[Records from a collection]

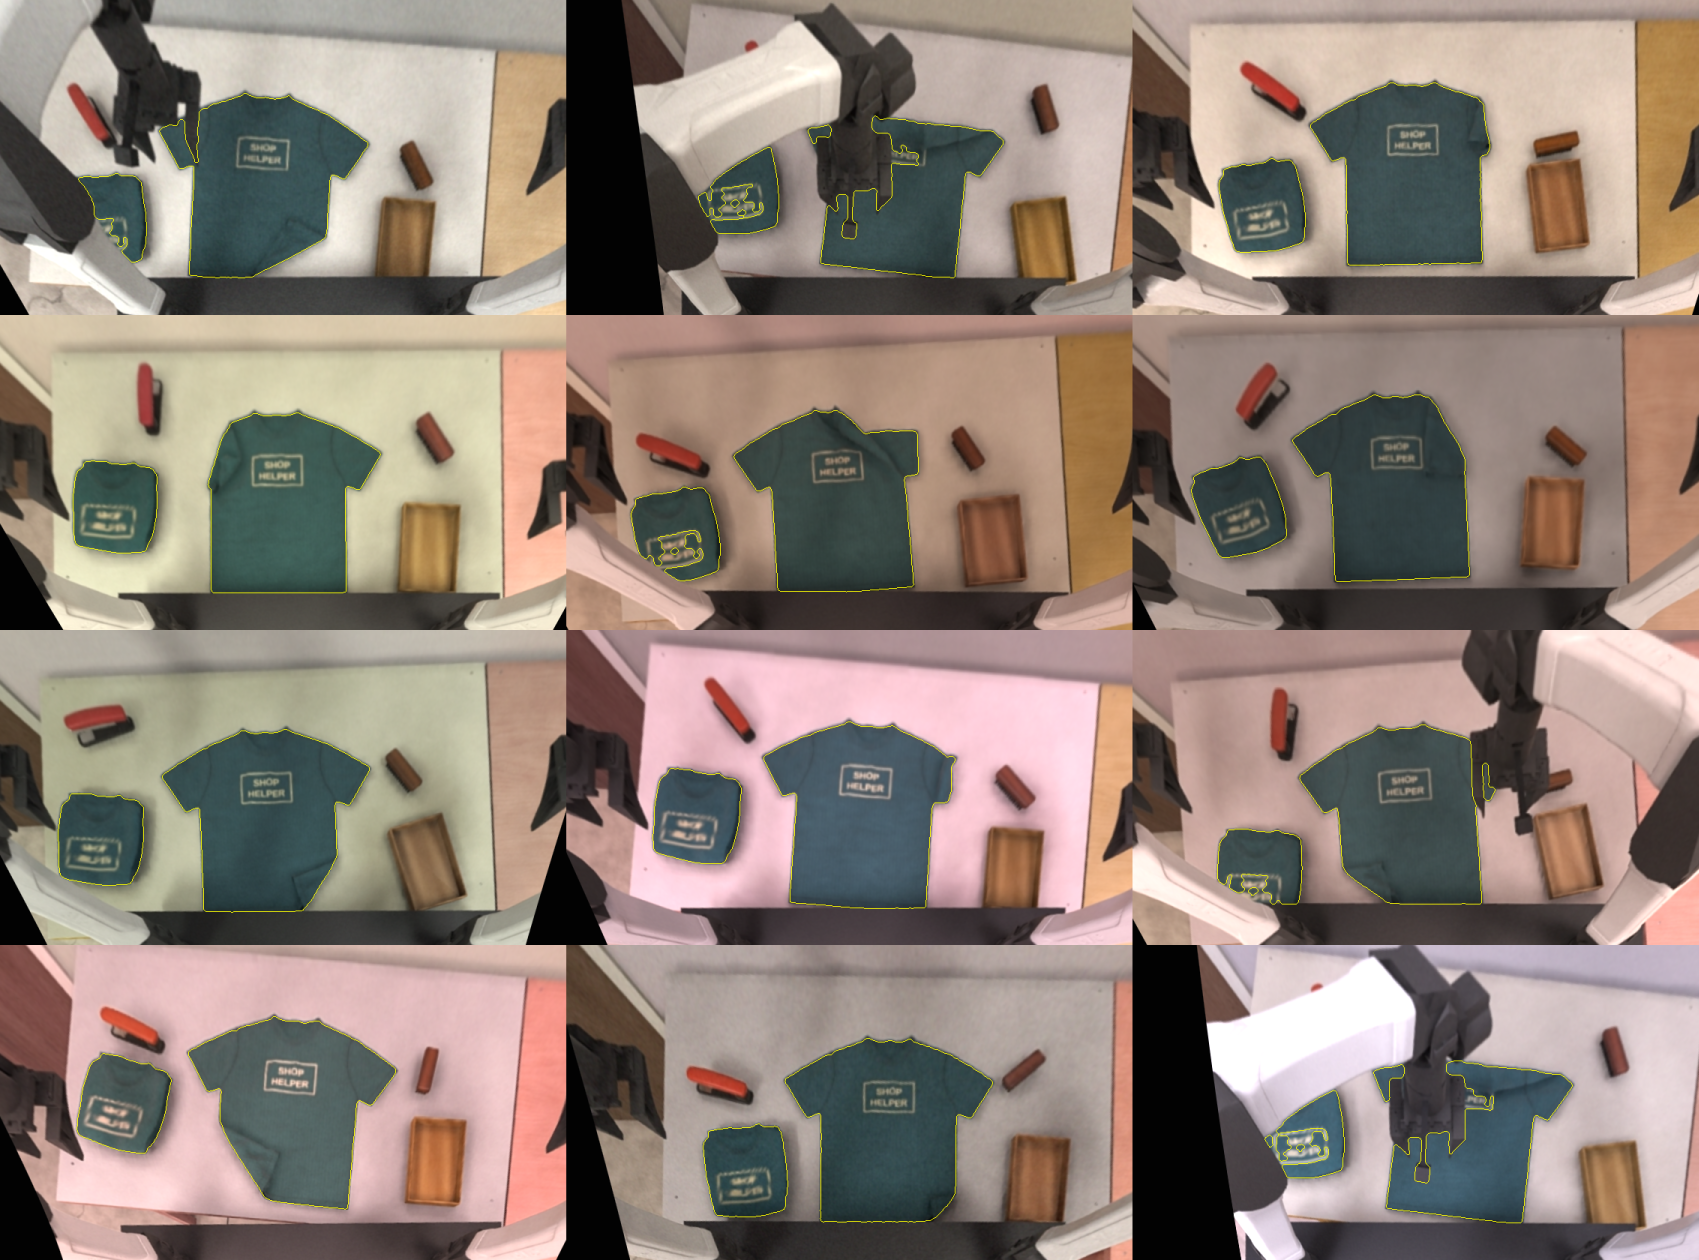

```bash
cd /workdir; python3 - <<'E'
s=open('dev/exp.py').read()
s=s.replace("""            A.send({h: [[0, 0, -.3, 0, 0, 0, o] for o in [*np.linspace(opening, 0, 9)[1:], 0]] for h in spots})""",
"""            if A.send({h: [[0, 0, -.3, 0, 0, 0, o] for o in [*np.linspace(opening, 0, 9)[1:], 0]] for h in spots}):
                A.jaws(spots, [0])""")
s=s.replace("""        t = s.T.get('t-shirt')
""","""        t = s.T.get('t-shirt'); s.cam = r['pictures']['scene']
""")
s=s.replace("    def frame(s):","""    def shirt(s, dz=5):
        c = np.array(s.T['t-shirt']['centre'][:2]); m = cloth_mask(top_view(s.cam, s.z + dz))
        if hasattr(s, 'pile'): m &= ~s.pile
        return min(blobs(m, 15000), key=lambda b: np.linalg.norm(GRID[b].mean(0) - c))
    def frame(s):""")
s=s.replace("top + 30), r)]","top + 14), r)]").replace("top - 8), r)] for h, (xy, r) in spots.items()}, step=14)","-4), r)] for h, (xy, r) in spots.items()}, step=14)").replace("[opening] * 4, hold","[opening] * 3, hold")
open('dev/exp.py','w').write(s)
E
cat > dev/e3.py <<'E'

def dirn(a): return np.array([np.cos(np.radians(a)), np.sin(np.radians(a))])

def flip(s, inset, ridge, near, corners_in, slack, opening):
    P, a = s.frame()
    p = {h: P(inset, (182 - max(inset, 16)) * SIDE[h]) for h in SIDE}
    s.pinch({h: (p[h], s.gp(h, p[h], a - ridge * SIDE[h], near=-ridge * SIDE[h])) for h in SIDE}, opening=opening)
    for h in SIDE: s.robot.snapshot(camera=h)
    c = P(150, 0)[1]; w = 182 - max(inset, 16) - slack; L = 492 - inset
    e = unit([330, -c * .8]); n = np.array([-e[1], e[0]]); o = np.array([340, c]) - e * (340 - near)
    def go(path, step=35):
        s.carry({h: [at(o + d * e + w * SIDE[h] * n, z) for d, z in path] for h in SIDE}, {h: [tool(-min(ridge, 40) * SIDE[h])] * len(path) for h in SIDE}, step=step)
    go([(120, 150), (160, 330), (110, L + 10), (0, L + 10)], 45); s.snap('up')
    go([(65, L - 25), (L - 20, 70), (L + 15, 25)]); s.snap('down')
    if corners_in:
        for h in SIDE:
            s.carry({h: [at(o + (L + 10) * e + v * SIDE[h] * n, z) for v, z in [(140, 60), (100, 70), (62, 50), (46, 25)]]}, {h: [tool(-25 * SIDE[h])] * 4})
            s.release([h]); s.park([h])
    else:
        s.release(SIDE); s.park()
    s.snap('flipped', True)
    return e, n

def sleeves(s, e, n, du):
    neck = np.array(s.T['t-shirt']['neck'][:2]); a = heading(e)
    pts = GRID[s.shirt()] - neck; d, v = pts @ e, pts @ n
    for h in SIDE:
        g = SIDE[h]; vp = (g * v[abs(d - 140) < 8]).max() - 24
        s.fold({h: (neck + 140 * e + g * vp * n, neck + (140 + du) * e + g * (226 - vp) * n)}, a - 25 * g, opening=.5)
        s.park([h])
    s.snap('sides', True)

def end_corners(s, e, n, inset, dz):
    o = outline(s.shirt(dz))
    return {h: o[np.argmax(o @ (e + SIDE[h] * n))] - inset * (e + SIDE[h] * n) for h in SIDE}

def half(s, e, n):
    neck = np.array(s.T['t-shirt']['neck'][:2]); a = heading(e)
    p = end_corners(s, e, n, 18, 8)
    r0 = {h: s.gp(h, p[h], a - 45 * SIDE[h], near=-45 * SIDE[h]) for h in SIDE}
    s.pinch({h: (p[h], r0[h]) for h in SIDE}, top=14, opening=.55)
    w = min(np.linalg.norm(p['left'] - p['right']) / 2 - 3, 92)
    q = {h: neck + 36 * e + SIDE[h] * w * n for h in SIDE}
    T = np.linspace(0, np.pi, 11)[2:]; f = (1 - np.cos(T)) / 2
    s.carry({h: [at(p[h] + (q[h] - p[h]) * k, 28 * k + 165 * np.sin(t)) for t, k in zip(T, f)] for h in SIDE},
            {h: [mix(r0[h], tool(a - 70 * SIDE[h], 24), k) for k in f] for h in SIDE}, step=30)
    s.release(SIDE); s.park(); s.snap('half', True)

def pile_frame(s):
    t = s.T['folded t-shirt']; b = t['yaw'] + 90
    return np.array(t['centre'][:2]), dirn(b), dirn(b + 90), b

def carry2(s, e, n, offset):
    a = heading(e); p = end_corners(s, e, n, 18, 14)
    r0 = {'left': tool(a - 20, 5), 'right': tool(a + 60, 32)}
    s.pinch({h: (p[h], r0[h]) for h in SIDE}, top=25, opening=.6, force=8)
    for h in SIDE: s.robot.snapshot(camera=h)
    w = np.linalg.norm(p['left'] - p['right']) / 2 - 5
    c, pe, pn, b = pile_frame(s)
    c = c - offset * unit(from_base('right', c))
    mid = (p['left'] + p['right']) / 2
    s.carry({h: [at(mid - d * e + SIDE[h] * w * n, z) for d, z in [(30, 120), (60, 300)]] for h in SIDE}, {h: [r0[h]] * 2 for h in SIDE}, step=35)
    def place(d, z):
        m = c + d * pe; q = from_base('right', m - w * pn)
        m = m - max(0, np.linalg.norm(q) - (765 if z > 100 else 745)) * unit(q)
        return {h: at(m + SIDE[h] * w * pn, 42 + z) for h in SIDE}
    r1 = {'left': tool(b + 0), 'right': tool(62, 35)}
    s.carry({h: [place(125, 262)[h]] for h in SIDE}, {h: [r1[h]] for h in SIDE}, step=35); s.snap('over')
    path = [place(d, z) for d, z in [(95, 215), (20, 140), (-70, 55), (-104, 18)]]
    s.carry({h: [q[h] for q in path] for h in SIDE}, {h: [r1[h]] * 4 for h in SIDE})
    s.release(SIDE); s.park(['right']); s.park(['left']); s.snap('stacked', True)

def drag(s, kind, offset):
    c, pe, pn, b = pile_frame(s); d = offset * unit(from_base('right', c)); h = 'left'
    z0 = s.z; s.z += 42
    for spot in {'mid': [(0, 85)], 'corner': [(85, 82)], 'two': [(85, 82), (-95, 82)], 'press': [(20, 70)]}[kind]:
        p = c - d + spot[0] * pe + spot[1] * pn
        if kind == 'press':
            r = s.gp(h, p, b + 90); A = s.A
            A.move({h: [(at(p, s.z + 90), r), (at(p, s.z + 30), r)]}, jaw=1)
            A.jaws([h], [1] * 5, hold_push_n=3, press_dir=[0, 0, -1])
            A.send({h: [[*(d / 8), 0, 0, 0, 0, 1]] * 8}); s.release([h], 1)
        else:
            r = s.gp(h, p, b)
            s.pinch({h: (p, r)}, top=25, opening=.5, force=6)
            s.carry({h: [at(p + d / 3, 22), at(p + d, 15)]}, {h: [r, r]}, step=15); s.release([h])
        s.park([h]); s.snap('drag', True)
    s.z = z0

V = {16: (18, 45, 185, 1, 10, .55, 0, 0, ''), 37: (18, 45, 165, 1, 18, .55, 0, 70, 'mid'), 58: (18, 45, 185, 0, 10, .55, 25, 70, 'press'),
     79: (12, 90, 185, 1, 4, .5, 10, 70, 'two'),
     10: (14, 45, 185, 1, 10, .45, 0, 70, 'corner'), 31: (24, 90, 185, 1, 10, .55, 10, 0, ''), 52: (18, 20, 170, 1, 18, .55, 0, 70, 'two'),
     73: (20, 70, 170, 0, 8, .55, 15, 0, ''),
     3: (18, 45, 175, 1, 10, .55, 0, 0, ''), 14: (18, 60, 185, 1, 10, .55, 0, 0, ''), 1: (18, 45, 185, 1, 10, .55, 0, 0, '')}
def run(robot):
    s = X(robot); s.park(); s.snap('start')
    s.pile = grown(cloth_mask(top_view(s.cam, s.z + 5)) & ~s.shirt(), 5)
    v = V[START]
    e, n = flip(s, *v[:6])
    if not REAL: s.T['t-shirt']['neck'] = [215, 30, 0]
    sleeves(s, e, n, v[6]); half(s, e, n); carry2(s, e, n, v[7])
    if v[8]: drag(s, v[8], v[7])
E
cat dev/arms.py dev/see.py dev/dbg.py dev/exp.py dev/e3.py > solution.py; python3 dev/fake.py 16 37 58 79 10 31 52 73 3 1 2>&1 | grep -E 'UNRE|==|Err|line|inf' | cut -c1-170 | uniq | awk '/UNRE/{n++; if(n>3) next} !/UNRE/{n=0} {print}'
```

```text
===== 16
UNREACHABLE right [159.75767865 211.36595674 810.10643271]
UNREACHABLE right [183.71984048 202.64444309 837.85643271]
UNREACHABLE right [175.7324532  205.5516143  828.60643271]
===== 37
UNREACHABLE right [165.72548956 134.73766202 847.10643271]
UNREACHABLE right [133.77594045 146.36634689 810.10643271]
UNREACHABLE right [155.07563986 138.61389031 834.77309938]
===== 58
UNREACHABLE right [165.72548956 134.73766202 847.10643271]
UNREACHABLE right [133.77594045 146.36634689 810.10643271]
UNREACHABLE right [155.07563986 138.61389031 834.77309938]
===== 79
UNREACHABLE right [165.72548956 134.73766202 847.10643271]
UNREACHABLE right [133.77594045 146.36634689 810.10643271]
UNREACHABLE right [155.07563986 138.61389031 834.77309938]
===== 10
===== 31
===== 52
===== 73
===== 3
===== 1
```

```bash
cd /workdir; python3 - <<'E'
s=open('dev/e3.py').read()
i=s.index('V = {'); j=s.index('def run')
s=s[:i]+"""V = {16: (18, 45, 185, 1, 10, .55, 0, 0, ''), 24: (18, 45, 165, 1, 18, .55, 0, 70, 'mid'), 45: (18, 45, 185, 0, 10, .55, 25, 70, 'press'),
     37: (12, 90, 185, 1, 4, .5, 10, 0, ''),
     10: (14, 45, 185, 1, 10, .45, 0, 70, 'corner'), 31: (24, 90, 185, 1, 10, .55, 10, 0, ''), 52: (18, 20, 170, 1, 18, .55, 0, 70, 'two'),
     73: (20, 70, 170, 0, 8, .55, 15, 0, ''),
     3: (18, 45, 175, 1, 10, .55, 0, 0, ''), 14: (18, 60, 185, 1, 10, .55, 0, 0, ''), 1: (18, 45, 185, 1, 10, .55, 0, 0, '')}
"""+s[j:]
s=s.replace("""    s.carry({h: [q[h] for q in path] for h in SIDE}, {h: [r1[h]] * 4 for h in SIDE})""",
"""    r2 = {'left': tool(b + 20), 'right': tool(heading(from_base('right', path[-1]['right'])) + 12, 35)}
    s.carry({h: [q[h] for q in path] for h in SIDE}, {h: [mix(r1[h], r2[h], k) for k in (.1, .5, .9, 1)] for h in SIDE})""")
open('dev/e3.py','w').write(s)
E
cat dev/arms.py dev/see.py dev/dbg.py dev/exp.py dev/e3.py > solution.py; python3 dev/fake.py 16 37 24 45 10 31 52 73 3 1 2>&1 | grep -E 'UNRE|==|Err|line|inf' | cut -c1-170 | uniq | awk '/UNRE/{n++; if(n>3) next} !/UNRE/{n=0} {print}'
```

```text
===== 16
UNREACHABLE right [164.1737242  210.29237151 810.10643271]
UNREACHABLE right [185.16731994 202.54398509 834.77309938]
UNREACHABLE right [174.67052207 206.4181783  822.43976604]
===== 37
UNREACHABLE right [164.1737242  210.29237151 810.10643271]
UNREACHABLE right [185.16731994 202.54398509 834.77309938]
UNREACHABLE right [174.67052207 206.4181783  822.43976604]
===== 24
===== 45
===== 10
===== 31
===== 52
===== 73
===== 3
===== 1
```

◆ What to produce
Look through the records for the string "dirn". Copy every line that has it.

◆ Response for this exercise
def dirn(a): return np.array([np.cos(np.radians(a)), np.sin(np.radians(a))])
    return np.array(t['centre'][:2]), dirn(b), dirn(b + 90), b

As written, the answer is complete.